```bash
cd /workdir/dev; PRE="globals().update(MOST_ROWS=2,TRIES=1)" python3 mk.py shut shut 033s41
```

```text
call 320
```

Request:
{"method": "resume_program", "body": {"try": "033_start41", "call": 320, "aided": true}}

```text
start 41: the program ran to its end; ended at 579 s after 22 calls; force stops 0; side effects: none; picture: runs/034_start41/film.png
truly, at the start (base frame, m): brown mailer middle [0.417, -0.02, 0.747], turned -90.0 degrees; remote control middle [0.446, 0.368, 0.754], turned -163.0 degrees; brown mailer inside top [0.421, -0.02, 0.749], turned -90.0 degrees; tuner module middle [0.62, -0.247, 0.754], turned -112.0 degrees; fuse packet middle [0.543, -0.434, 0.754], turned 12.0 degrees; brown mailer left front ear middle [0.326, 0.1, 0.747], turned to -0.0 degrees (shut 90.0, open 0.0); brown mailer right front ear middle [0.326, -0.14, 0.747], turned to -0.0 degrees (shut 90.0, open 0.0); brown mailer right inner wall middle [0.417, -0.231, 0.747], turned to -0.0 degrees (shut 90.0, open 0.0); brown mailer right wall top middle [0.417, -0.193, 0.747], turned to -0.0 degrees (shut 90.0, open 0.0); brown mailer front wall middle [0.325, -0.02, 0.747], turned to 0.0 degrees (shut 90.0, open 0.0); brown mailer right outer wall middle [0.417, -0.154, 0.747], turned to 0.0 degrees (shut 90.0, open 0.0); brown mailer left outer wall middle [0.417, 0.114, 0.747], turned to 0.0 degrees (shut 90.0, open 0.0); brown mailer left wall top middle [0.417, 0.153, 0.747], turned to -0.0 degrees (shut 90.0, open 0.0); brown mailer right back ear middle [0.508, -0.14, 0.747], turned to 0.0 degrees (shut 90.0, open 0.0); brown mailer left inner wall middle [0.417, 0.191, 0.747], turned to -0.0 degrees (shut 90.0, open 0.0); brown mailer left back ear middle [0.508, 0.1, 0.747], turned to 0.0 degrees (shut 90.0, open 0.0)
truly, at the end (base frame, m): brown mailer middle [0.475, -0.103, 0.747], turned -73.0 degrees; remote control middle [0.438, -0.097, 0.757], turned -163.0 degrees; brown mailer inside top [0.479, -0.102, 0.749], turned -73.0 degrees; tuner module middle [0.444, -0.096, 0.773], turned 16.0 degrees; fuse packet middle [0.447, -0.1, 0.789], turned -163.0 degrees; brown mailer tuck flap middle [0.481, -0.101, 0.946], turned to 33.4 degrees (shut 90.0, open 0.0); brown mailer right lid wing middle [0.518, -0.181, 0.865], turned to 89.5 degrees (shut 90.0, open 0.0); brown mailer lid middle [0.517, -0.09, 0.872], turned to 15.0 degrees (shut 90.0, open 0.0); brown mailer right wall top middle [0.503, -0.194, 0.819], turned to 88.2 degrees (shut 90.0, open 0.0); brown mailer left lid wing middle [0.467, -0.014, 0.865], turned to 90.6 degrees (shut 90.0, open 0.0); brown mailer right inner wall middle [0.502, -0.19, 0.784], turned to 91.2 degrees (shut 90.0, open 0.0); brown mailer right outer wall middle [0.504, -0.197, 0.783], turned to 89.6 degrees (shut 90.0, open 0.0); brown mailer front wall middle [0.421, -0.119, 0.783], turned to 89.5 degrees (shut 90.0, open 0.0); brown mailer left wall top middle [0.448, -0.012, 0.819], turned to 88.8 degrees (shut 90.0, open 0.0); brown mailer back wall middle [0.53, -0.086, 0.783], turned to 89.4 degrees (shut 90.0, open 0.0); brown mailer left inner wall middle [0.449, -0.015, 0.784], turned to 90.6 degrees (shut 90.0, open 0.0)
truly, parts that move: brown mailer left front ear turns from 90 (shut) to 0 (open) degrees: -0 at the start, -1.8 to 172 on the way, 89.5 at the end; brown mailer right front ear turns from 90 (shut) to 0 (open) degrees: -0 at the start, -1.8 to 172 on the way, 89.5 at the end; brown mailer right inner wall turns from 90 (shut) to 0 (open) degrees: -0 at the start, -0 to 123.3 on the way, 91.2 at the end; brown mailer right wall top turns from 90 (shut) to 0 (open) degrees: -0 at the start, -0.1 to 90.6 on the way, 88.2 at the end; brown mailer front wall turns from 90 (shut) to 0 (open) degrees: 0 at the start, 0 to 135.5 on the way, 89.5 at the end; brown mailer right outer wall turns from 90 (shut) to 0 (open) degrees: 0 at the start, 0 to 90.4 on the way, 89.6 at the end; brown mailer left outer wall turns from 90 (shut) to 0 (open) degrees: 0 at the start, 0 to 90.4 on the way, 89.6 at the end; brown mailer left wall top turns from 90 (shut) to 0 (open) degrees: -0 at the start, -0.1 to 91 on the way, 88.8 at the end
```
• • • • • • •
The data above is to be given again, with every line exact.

```bash
cd /workdir/dev; PRE="globals().update(MOST_ROWS=2,TRIES=1)" python3 mk.py shut shut 033s41
```

```text
call 320
```

Request:
{"method": "resume_program", "body": {"try": "033_start41", "call": 320, "aided": true}}

```text
start 41: the program ran to its end; ended at 579 s after 22 calls; force stops 0; side effects: none; picture: runs/034_start41/film.png
truly, at the start (base frame, m): brown mailer middle [0.417, -0.02, 0.747], turned -90.0 degrees; remote control middle [0.446, 0.368, 0.754], turned -163.0 degrees; brown mailer inside top [0.421, -0.02, 0.749], turned -90.0 degrees; tuner module middle [0.62, -0.247, 0.754], turned -112.0 degrees; fuse packet middle [0.543, -0.434, 0.754], turned 12.0 degrees; brown mailer left front ear middle [0.326, 0.1, 0.747], turned to -0.0 degrees (shut 90.0, open 0.0); brown mailer right front ear middle [0.326, -0.14, 0.747], turned to -0.0 degrees (shut 90.0, open 0.0); brown mailer right inner wall middle [0.417, -0.231, 0.747], turned to -0.0 degrees (shut 90.0, open 0.0); brown mailer right wall top middle [0.417, -0.193, 0.747], turned to -0.0 degrees (shut 90.0, open 0.0); brown mailer front wall middle [0.325, -0.02, 0.747], turned to 0.0 degrees (shut 90.0, open 0.0); brown mailer right outer wall middle [0.417, -0.154, 0.747], turned to 0.0 degrees (shut 90.0, open 0.0); brown mailer left outer wall middle [0.417, 0.114, 0.747], turned to 0.0 degrees (shut 90.0, open 0.0); brown mailer left wall top middle [0.417, 0.153, 0.747], turned to -0.0 degrees (shut 90.0, open 0.0); brown mailer right back ear middle [0.508, -0.14, 0.747], turned to 0.0 degrees (shut 90.0, open 0.0); brown mailer left inner wall middle [0.417, 0.191, 0.747], turned to -0.0 degrees (shut 90.0, open 0.0); brown mailer left back ear middle [0.508, 0.1, 0.747], turned to 0.0 degrees (shut 90.0, open 0.0)
truly, at the end (base frame, m): brown mailer middle [0.475, -0.103, 0.747], turned -73.0 degrees; remote control middle [0.438, -0.097, 0.757], turned -163.0 degrees; brown mailer inside top [0.479, -0.102, 0.749], turned -73.0 degrees; tuner module middle [0.444, -0.096, 0.773], turned 16.0 degrees; fuse packet middle [0.447, -0.1, 0.789], turned -163.0 degrees; brown mailer tuck flap middle [0.481, -0.101, 0.946], turned to 33.4 degrees (shut 90.0, open 0.0); brown mailer right lid wing middle [0.518, -0.181, 0.865], turned to 89.5 degrees (shut 90.0, open 0.0); brown mailer lid middle [0.517, -0.09, 0.872], turned to 15.0 degrees (shut 90.0, open 0.0); brown mailer right wall top middle [0.503, -0.194, 0.819], turned to 88.2 degrees (shut 90.0, open 0.0); brown mailer left lid wing middle [0.467, -0.014, 0.865], turned to 90.6 degrees (shut 90.0, open 0.0); brown mailer right inner wall middle [0.502, -0.19, 0.784], turned to 91.2 degrees (shut 90.0, open 0.0); brown mailer right outer wall middle [0.504, -0.197, 0.783], turned to 89.6 degrees (shut 90.0, open 0.0); brown mailer front wall middle [0.421, -0.119, 0.783], turned to 89.5 degrees (shut 90.0, open 0.0); brown mailer left wall top middle [0.448, -0.012, 0.819], turned to 88.8 degrees (shut 90.0, open 0.0); brown mailer back wall middle [0.53, -0.086, 0.783], turned to 89.4 degrees (shut 90.0, open 0.0); brown mailer left inner wall middle [0.449, -0.015, 0.784], turned to 90.6 degrees (shut 90.0, open 0.0)
truly, parts that move: brown mailer left front ear turns from 90 (shut) to 0 (open) degrees: -0 at the start, -1.8 to 172 on the way, 89.5 at the end; brown mailer right front ear turns from 90 (shut) to 0 (open) degrees: -0 at the start, -1.8 to 172 on the way, 89.5 at the end; brown mailer right inner wall turns from 90 (shut) to 0 (open) degrees: -0 at the start, -0 to 123.3 on the way, 91.2 at the end; brown mailer right wall top turns from 90 (shut) to 0 (open) degrees: -0 at the start, -0.1 to 90.6 on the way, 88.2 at the end; brown mailer front wall turns from 90 (shut) to 0 (open) degrees: 0 at the start, 0 to 135.5 on the way, 89.5 at the end; brown mailer right outer wall turns from 90 (shut) to 0 (open) degrees: 0 at the start, 0 to 90.4 on the way, 89.6 at the end; brown mailer left outer wall turns from 90 (shut) to 0 (open) degrees: 0 at the start, 0 to 90.4 on the way, 89.6 at the end; brown mailer left wall top turns from 90 (shut) to 0 (open) degrees: -0 at the start, -0.1 to 91 on the way, 88.8 at the end
```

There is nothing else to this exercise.